Warsaw, Politechnika Warszawska

The purpose of the present reflection is not to be yet another, closed proposal of the typology of architecture of Polish churches. As an architect, also designing churches, I am wary of the possibility of recording excessively detailed typological specifications. It stems from the very nature of a creative work of architecture – here additionally limited by theological-liturgical guidelines. Such an approach is perhaps in contradiction, if only subtly, to the methodological approaches of art and architecture historians, who often go further in the revealing of the concept of a work than the creator. Obviously I am aware of the right to freedom in constructing a typology.

I would like to attempt here only a critical comparison of Polish typologies, including my own, with a background of foreign studies and private observations. The purpose will be the definition of a methodological plane for creating a typology of results, possibly universal, and intended for three types of recipients: creator-architect, architecture historian and critic, and Church users, thus taking into consideration the liturgical aspect. It should be underlined that in none of the so far defined typologies has there been place for the recipient, especially a believer, who is the main user of church architecture.
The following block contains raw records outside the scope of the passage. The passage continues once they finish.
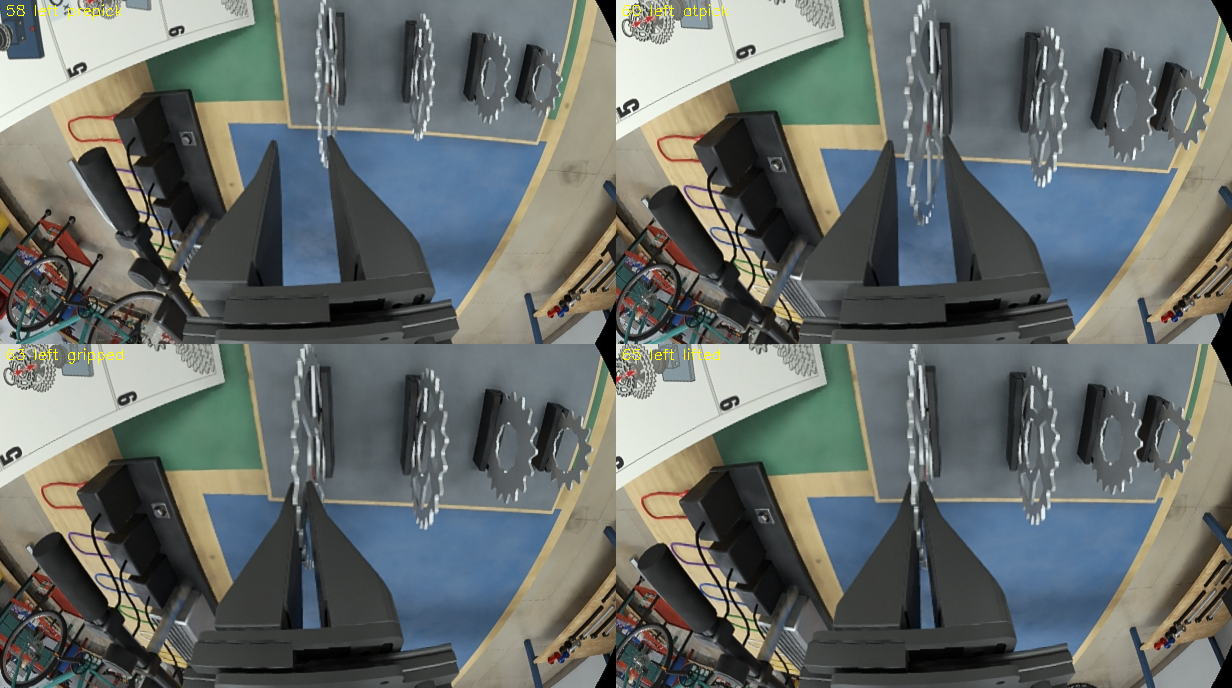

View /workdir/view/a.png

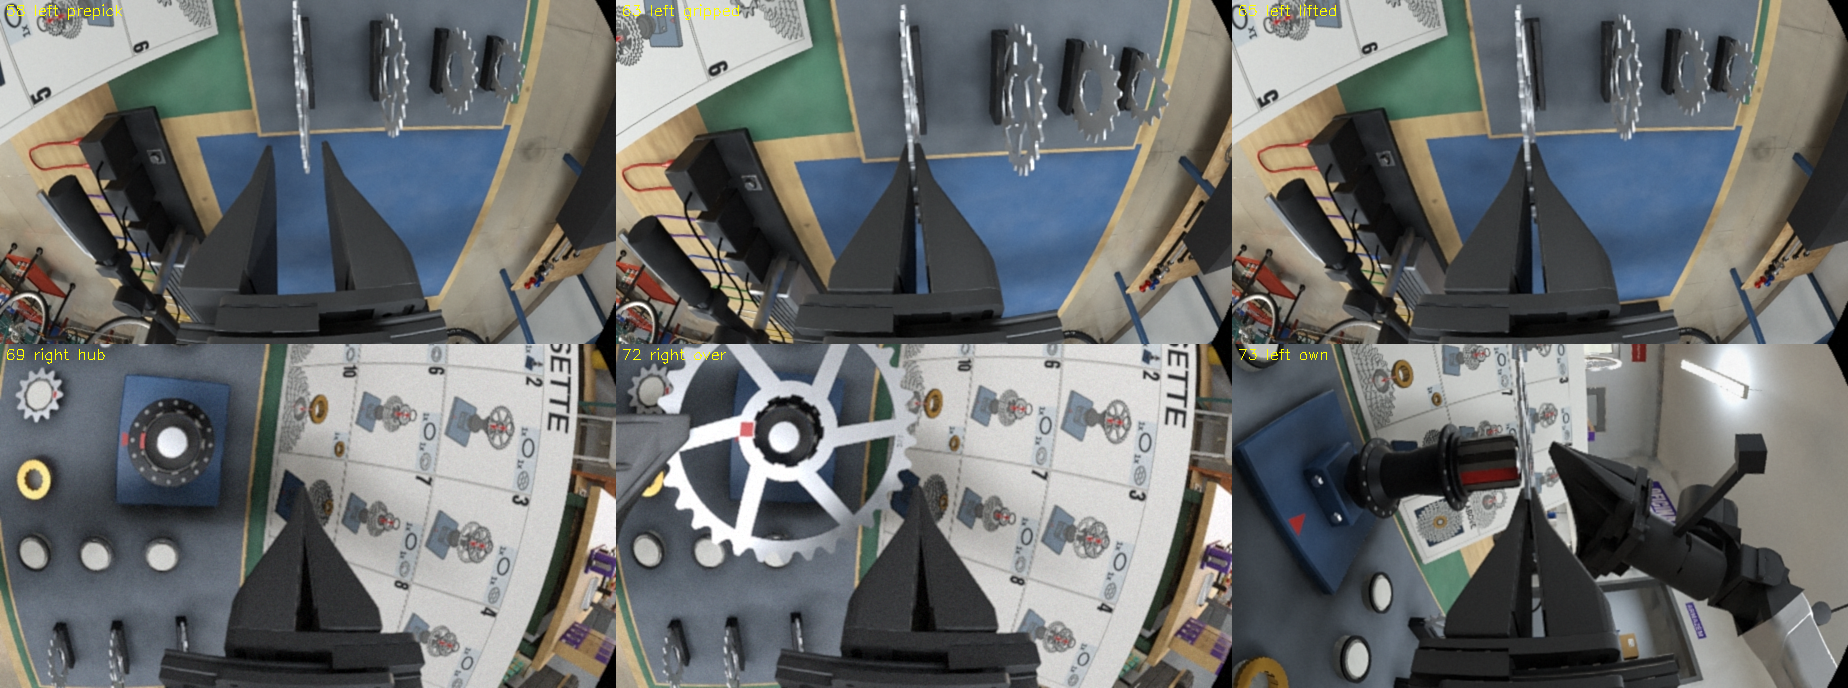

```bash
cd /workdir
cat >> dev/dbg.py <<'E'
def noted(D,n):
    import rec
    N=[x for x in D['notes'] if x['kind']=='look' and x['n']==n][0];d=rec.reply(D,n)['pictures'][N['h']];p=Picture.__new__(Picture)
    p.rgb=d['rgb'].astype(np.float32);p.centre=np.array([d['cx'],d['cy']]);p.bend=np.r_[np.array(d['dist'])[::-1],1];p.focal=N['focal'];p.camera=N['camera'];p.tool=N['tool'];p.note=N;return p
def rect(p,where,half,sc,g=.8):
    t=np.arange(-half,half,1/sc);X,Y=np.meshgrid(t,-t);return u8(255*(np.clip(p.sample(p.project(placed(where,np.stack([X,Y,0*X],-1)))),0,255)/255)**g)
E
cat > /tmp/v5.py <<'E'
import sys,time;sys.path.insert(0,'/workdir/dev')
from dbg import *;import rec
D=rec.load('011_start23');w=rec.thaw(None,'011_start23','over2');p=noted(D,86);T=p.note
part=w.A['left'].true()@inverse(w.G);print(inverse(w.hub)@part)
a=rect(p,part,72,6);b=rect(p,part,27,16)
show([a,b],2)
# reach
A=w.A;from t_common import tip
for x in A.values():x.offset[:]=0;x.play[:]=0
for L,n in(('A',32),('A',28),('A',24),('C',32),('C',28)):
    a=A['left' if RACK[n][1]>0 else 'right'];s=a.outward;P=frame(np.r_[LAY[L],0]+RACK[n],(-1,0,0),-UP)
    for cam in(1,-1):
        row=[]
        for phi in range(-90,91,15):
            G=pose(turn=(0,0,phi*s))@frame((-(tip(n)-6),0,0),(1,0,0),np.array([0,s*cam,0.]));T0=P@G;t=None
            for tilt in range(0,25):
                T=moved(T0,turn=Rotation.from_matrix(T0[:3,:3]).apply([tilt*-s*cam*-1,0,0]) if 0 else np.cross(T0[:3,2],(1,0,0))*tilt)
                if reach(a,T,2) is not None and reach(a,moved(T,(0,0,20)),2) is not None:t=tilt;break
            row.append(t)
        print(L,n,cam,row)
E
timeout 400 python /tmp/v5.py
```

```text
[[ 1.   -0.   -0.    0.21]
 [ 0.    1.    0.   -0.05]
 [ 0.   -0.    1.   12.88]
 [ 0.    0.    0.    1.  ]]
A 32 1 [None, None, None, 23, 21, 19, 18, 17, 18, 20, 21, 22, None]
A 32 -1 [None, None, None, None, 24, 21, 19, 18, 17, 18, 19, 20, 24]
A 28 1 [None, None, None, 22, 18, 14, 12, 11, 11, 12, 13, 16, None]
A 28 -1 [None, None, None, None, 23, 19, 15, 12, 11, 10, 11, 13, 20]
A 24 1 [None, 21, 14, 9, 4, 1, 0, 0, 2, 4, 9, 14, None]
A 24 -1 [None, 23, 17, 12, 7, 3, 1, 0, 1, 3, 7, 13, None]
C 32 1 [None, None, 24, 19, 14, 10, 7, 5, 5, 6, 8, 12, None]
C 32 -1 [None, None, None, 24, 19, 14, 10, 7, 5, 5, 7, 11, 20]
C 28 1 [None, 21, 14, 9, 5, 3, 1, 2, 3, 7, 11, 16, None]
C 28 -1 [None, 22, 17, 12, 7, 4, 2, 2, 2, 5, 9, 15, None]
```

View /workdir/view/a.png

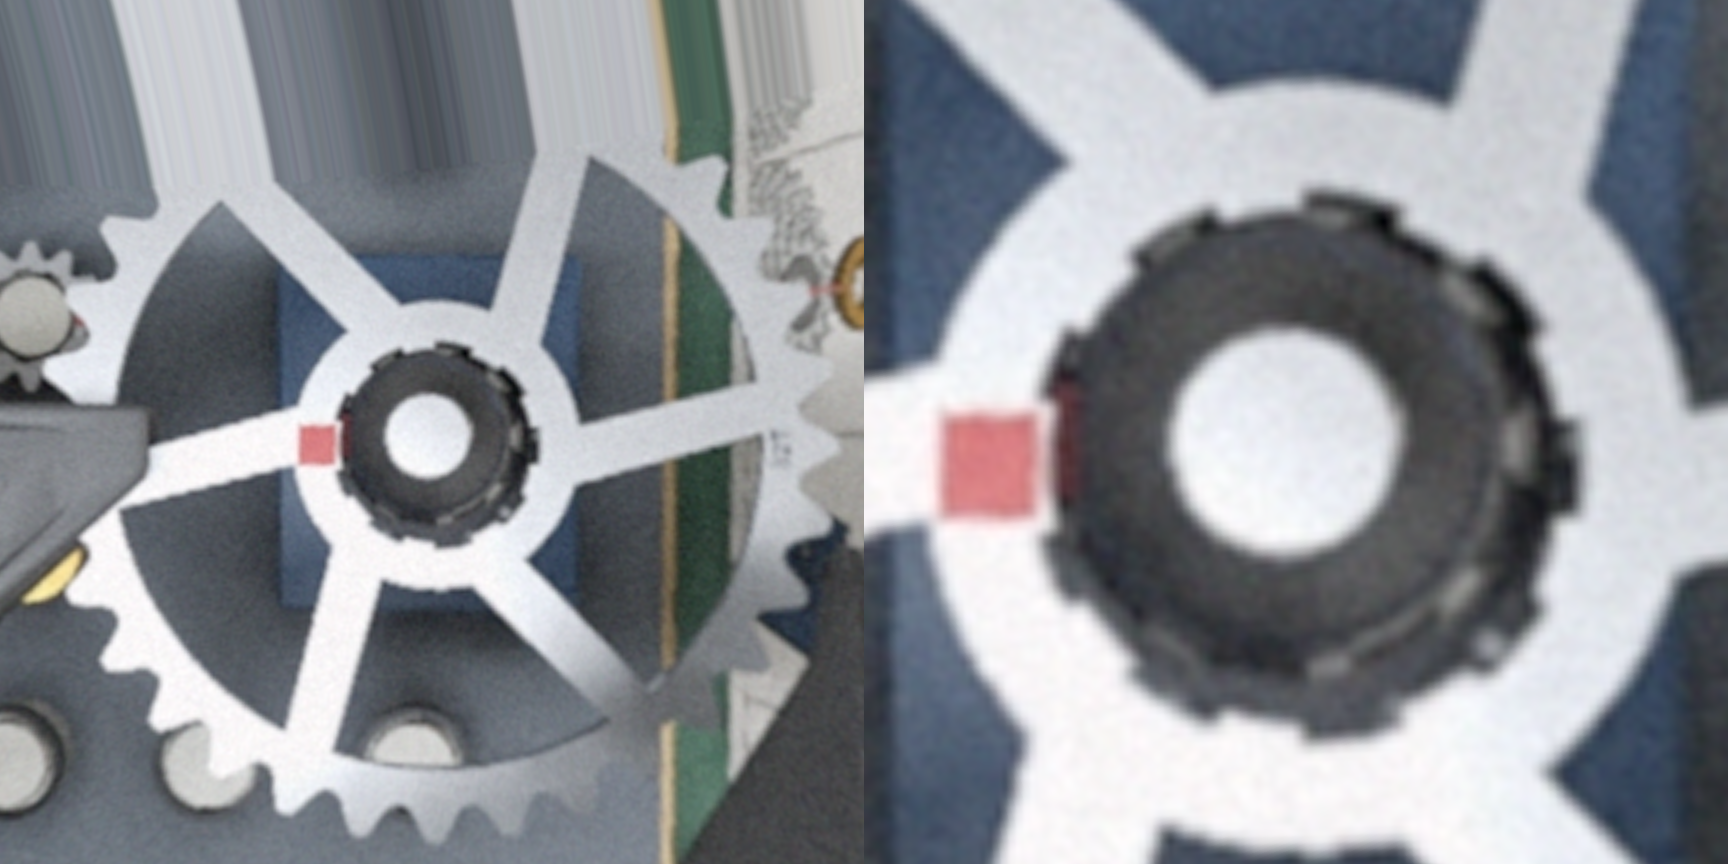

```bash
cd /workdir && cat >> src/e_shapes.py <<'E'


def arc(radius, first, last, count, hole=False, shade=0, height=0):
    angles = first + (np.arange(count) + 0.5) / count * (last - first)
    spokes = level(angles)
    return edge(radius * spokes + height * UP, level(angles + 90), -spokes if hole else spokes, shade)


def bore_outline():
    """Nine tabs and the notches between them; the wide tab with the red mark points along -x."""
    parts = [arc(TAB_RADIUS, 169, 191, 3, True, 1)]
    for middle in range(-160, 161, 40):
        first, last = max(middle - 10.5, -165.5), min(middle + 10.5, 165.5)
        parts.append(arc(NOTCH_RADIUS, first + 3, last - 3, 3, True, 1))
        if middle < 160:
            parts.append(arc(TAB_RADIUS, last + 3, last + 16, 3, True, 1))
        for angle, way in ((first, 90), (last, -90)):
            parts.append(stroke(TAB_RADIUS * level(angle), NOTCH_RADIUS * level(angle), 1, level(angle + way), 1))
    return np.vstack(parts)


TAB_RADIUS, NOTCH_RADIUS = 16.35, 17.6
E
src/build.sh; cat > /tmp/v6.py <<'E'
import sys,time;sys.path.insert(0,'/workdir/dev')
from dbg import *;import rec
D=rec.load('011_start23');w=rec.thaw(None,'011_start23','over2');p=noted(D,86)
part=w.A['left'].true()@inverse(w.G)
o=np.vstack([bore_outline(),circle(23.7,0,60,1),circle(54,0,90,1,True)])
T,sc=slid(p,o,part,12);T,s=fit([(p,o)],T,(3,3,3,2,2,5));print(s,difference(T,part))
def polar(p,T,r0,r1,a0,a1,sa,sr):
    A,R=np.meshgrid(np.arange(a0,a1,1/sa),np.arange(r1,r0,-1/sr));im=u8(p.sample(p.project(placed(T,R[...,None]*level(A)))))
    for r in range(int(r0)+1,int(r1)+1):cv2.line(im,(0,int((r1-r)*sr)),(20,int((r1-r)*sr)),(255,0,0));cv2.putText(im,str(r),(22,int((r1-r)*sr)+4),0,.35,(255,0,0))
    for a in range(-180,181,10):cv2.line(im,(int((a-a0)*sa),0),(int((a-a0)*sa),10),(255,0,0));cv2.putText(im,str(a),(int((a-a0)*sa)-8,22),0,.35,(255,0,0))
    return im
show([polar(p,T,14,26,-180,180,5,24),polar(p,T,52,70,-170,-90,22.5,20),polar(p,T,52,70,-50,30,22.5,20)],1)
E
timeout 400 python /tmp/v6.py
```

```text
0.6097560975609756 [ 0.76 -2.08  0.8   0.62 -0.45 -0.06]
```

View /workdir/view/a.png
Also the demarcation of the period of the analysed material is required. I believe that the standard periods employed in art and architecture history (e.g. ‘the 20th century’ or ‘the post-war period’) or others connected with stylistic periods (e.g. ‘modernism’), or finally political-economic periods, also employed by myself, reflecting diverse conditions in which sacred construction developed in Poland (‘1972–1989’ or ‘1975–1985’) may not be compatible with liturgical decisions, and yet without this element, the construction of the typology of church space cannot fulfil its function. In the light of such an assumption it is natural to establish a period according to the current notions of contemporary liturgical space defined in the Second Vatican Council’s Constitution on the Sacred Liturgy and the year 1964 as the beginning of the period. It is already 43 years of experience – not much as for the history of the Church, but perhaps sufficient for initial classifications. One may include earlier studies or works in the established period on the condition that they reflect the spirit of Vatican Council II (as e.g. Romano Guardini’s liturgical revival movement of the 20s and 30s of the previous century[1]).


I analysed the proposals of typologies by Jan Zachwatowicz (1969)[2], Konrad Kucza-Kuczyński (1987[3], 1991[4], 2005[5]), sister Maria Ewa Rosier-Siedlecka (1989)[6], Andrzej Olszewski (1989)[7], Robert Wróbel (2005)[8], Julia Sowińskia (2006)[9] and Andrzej Majdowski (2007)[10], while from foreign studies – the classifications of Maurizio Bergamo (1994)[11], Edwin Heathcote and Iona Spens (1997)[12] and Wolfgang Jean Stock (2002[13], 2004[14]).

How can one quote and characterise in short the aforementioned typologies?

Jan Zachwatowicz in 1969 proposed a division into ‘historicising churches, churches with features of wooden churches, churches alluding to Perrot, churches of reinforced concrete construction which create a new form of block and interior’[15]. Thus the criterion of classification was the form of a building and the division concerned in fact the pre-council churches, which were constructed prior to 1965.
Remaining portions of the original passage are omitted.